In the end, the aging mentor outlived his socialist protege.

Venezuelan President Hugo Chavez, who died Tuesday at the age of 58, had
found a father figure when he struck a lasting friendship with Cuba's
86-year-old retired leader Fidel Castro.

The grey-bearded guerrilla veteran guided the aspiring socialist
revolutionary throughout his tumultuous 14-year presidency, and it was in a
Cuban hospital that Chavez chose to receive most of his cancer treatment.

As his loyal political son, Chavez repaid Castro with a continuing supply
of cheap oil that has kept Cuba's anemic economy afloat.

"Fidel to me is a father, a comrade, a master of perfect strategy," Chavez
said in 2005 in an interview with the Cuban Communist Party newspaper
Granma.

For two decades, the men were the closest of friends, allies and
confidants, supporting each other unconditionally, to the point where
Chavez once proposed uniting the two countries in a federation, an idea
Venezuelan voters squashed in a 2007 referendum.

The friendship angered the Venezuelan opposition, which accused Chavez of
giving away money to Cuba while Venezuela's economy sputtered.

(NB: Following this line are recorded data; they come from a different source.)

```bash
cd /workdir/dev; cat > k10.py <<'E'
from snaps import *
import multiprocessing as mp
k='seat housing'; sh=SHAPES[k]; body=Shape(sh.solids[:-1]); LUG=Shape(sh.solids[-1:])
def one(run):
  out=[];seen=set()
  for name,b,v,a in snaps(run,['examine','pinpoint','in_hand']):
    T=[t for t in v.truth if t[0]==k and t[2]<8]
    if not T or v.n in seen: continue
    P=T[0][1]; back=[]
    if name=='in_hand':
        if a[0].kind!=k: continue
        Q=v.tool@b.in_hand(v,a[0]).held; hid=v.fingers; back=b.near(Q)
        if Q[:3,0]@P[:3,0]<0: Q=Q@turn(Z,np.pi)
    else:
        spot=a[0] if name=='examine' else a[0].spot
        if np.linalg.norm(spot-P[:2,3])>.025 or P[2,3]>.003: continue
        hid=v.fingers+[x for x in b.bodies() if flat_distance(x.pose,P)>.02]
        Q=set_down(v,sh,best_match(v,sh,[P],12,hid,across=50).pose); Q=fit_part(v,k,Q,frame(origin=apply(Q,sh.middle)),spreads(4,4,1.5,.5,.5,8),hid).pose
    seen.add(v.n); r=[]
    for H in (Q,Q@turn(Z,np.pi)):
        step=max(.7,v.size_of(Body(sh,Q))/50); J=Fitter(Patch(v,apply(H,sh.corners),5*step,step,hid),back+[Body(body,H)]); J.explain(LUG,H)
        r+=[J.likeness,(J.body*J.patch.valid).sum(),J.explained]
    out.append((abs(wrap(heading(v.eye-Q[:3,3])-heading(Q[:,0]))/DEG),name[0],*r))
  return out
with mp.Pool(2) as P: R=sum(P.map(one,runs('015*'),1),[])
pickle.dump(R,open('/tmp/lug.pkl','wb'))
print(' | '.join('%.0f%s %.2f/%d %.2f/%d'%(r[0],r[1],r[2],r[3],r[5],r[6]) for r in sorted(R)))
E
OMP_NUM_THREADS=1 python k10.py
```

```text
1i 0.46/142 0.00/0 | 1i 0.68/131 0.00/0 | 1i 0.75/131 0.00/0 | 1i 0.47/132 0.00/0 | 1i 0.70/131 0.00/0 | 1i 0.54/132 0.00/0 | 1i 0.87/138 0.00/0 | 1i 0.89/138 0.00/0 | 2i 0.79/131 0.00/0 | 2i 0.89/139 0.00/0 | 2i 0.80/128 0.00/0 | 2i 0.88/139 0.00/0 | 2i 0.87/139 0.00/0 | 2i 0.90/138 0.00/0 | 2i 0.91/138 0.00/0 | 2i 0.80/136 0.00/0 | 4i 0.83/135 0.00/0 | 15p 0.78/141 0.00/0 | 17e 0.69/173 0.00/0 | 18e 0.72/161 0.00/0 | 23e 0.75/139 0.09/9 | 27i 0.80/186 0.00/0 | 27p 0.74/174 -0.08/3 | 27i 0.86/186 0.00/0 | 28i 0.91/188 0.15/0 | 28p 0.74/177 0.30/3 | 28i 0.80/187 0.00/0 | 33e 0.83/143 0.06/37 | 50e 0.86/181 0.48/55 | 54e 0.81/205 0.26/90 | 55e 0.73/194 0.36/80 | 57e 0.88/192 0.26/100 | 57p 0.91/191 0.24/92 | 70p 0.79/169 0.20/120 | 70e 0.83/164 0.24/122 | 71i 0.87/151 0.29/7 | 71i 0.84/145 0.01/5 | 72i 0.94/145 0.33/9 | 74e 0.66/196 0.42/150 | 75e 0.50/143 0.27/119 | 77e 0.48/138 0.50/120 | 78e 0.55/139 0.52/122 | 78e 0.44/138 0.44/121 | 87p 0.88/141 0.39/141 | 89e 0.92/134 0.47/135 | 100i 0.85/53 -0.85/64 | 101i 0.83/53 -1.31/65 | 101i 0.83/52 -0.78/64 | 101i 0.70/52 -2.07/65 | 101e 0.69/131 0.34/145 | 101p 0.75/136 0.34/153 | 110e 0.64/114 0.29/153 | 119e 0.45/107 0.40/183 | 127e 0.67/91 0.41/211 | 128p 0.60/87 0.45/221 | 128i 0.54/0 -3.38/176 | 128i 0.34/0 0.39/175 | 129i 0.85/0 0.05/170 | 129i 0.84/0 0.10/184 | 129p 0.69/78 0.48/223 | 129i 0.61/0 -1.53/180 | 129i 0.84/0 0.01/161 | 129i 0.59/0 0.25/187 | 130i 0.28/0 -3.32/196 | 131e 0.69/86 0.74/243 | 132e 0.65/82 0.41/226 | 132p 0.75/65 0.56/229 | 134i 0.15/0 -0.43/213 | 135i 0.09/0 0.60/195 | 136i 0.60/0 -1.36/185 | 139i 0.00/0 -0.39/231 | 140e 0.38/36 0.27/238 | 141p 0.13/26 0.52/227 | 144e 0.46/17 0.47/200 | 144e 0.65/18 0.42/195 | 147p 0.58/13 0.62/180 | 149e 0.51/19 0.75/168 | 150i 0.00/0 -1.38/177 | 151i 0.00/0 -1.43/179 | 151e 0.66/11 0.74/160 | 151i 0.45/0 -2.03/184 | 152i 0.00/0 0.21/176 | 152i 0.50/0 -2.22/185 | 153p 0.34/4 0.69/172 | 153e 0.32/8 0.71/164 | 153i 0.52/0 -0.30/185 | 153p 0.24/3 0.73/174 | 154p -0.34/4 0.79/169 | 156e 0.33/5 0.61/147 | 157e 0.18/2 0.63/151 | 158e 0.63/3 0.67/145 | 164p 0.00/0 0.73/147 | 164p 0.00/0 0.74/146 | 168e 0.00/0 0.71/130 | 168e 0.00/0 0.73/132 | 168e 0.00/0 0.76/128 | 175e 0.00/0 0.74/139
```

The leader of the Cuban revolution first took note of lieutenant colonel
Chavez, 28 years his junior, when the army paratrooper led a failed
military coup in 1992 against the country's old and worn-out political
parties.

The young mutineer spent two years in prison, and when he came out Castro
personally invited him to Havana, where he received him at the foot of the
plane as if Chavez were a head of state.

Since the triumph of the Cuban revolution in 1959, Castro has paid special
attention to Venezuela, because of its oil wealth and because social
democratic president Romulo Betancourt had turned it into a showcase for
the Alliance for Progress, the US initiative to counter the contagion of
the Cuban revolution.

Cuba responded by giving military support to Venezuela's communist
guerrillas.

For Cuba, "Venezuela has always been attractive in geopolitical terms
because it has what the island doesn't: oil and energy," said Angel
Lombardi, a historian and writer.

"Fidel had always bet on exploiting political situations in other countries
to influence the region. And a coup leader fit perfectly in that scheme of
things," he said.

The ideological convergence between the two men did not happen overnight,
but Castro took advantage of the fact that Chavez "had no training and was
a politician who accommodated himself to circumstances," Lombardi said.

With Chavez's arrival in power in 1999, the leaders began to see each other
frequently, forging an alliance that was closely watched in the region and
in Washington.

Venezuela's conservative opposition began to worry as rumors grew of
Castro's influence over Chavez. And the two men seemed in perfect sync,
playing baseball together or touring this oil-producing country.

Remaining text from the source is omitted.